Our surveys also use highly innovative methodologies For example, “Families and Employers” is one of very few surveys that cover both households and their members’ employers. The “ChiPRe” survey (Chinese immigrants in the Île-de-France region, encompassing Paris) used a sampling method that had never been tested in France called Network Sampling with Memory, specially adapted to questioning small or difficult-to-reach populations. Moreover, in some cases our questionnaires are available in several languages to adapt to the particular set of respondents. For example, respondents in the “EXPRESS” survey (Prison experiences and post-release social reintegration), could answer in French, English, or Arabic.
INED life and event history surveys use Age-Event questionnaire forms (Ageven) to which new dimensions and themes have been added, the aim being to move beyond collecting strictly individual information and take into account observation and analysis units that are more relevant to the particular research question.
INED surveys are “custom-made,” they are crafted, in the sense they draw on particular know-how and go beyond the standard large survey protocols used in public statistics.
How has the work of producing surveys evolved and how is it being adapted to new technologies?
Several factors have recently modified survey design: a trend of diminishing survey participation rates, budget constraints, a more complex legal environment, stricter legislation on telephone surveys, and match our data with external administrative data to reduce questionnaire length.
Now that it’s possible to collect data via the internet, and at a time when survey response rates are not as strong due to the increasing difficulty of contacting households by phone, the use of multimode survey protocols has become a strong strategic orientation at INED as in public statistics institutes generally.
By combining several collection methods, we can get the best of each in connection with budget and field study constraints, particular survey subject, and targeted group or population. Since face-to-face and telephone interviews are relatively costly, they’re now reserved for issues, themes, population groups that can only be studied that way.
Although multimode survey protocols offer more ways of contacting respondents, they also complexify survey design and have to be adapted in different ways to ensure result quality. Some of the questions that have to be dealt with are the questionnaire and questionnaire length, protocol and data collection design, and post-collection statistical data-aggregation processes. Moreover, respondents answer differently depending on whether they’re looking at a screen, an interviewer, or talking to an interviewer on the phone.
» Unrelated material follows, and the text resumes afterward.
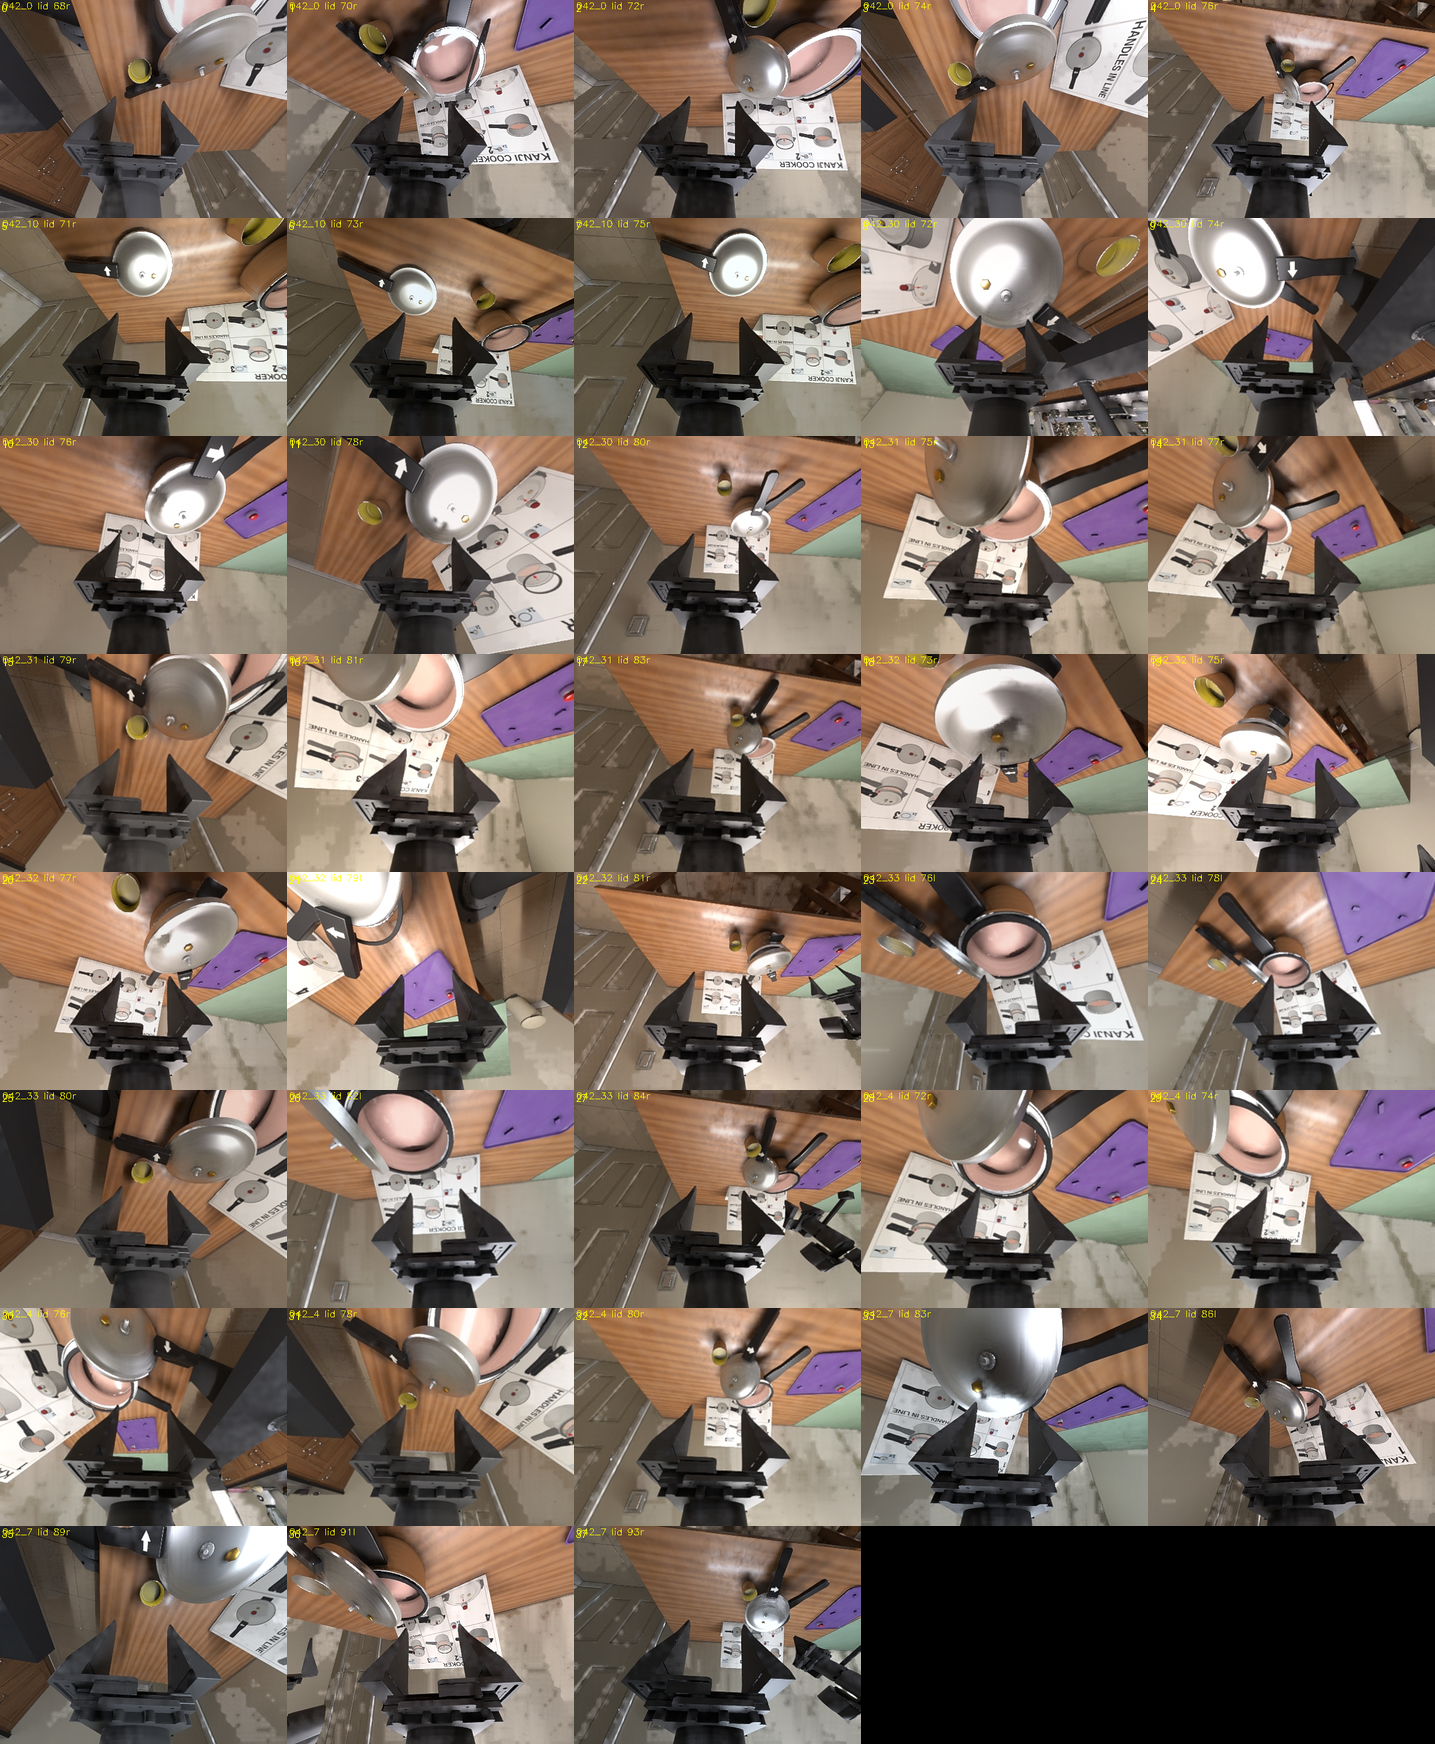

Statistical studies are now underway at INED, and in the world of public statistics at large, to measure the effects of data collection mode on findings.
What are the geographic scales of INED surveys, and can are they evolving toward more international themes?
The diversity of INED research means our surveys are conducted in a vast range of geographic locations: metropolitan France, French overseas departments and territories, disadvantaged neighborhoods, rural areas, and abroad. The Institute opened up to international perspectives and studies quite some time ago: in the 1950s INED was already running a survey in Canada, followed by others in Africa from the 1970s. There is one clear trend, however: an increase in surveys by European research consortiums which produces results that can be compared across European countries or at other European geographic levels.